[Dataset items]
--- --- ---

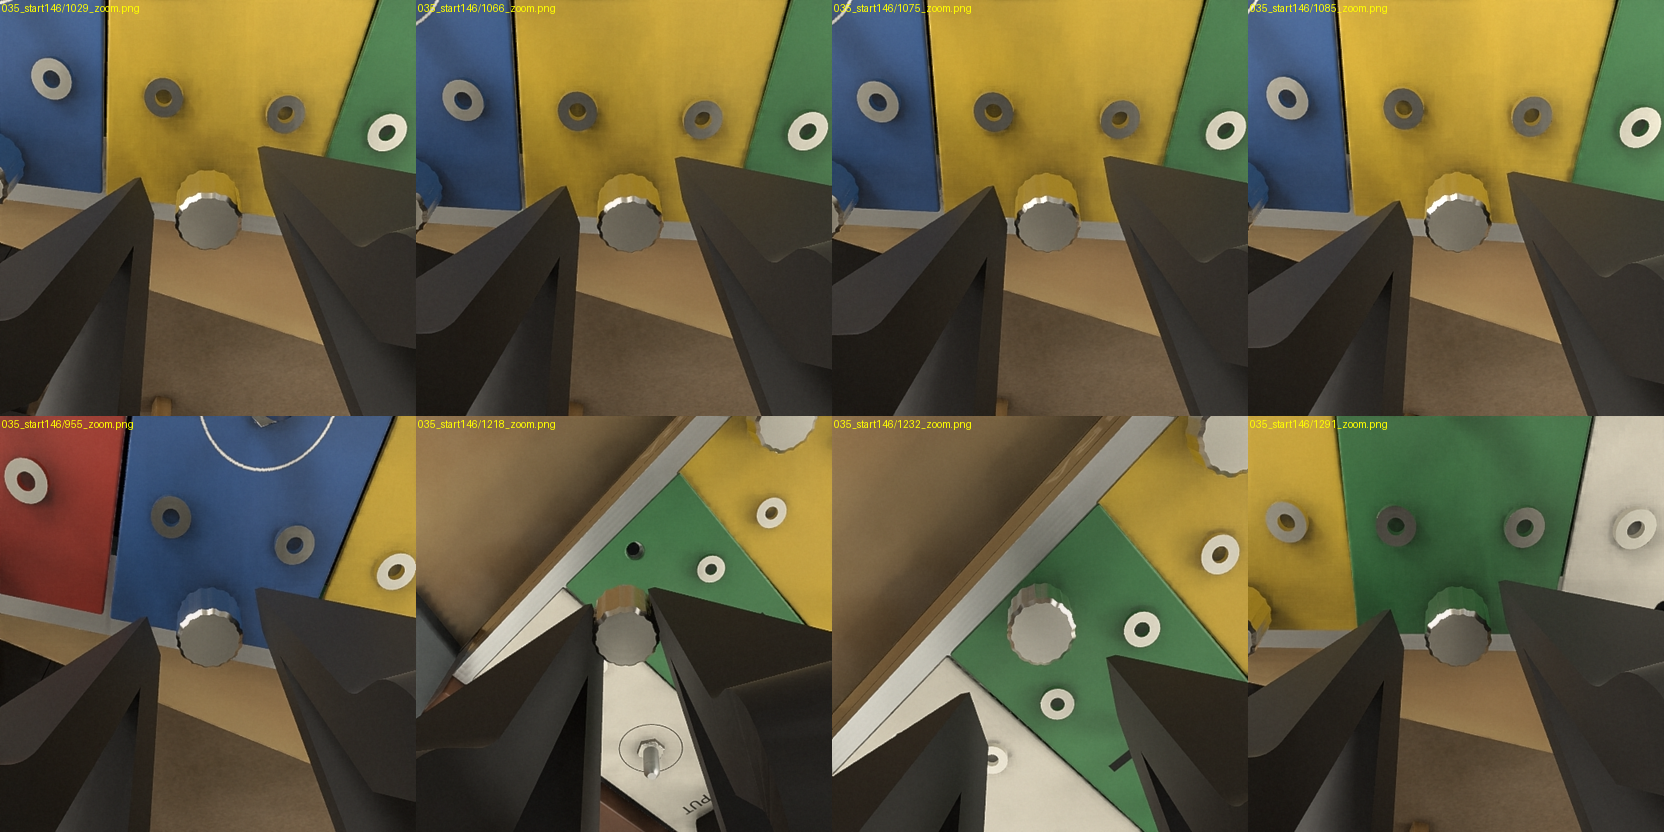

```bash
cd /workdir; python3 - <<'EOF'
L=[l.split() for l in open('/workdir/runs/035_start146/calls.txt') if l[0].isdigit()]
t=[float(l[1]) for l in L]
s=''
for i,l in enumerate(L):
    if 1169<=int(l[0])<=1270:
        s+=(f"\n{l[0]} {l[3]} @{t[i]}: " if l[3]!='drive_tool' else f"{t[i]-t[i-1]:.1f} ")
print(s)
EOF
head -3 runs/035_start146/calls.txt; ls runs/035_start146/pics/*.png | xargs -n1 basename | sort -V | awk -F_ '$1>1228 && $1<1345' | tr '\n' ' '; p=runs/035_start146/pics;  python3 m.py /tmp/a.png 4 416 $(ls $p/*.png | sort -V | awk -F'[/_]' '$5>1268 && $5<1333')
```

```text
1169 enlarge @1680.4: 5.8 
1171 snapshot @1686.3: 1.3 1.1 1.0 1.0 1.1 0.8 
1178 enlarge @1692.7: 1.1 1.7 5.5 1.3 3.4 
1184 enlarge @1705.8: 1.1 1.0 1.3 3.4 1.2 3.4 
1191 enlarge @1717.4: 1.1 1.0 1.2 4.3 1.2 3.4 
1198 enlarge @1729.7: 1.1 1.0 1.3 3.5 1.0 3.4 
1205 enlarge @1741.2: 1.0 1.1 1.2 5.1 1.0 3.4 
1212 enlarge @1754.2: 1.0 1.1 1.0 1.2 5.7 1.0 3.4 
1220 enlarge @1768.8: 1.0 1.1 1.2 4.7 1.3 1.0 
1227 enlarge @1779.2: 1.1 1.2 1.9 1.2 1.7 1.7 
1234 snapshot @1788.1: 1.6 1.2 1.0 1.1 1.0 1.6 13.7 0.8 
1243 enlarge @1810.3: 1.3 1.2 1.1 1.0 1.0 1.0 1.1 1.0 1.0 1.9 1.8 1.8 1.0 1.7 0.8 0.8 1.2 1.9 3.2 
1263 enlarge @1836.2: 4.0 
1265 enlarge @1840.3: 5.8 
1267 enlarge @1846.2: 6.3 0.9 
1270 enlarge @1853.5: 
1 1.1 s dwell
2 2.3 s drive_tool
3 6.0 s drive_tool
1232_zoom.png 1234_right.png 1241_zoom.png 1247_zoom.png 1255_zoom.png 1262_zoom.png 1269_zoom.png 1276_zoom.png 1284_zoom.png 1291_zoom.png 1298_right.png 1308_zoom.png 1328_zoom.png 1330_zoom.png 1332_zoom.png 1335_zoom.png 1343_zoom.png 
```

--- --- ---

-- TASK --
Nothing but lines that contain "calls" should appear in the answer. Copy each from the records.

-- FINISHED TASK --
L=[l.split() for l in open('/workdir/runs/035_start146/calls.txt') if l[0].isdigit()]
head -3 runs/035_start146/calls.txt; ls runs/035_start146/pics/*.png | xargs -n1 basename | sort -V | awk -F_ '$1>1228 && $1<1345' | tr '\n' ' '; p=runs/035_start146/pics;  python3 m.py /tmp/a.png 4 416 $(ls $p/*.png | sort -V | awk -F'[/_]' '$5>1268 && $5<1333')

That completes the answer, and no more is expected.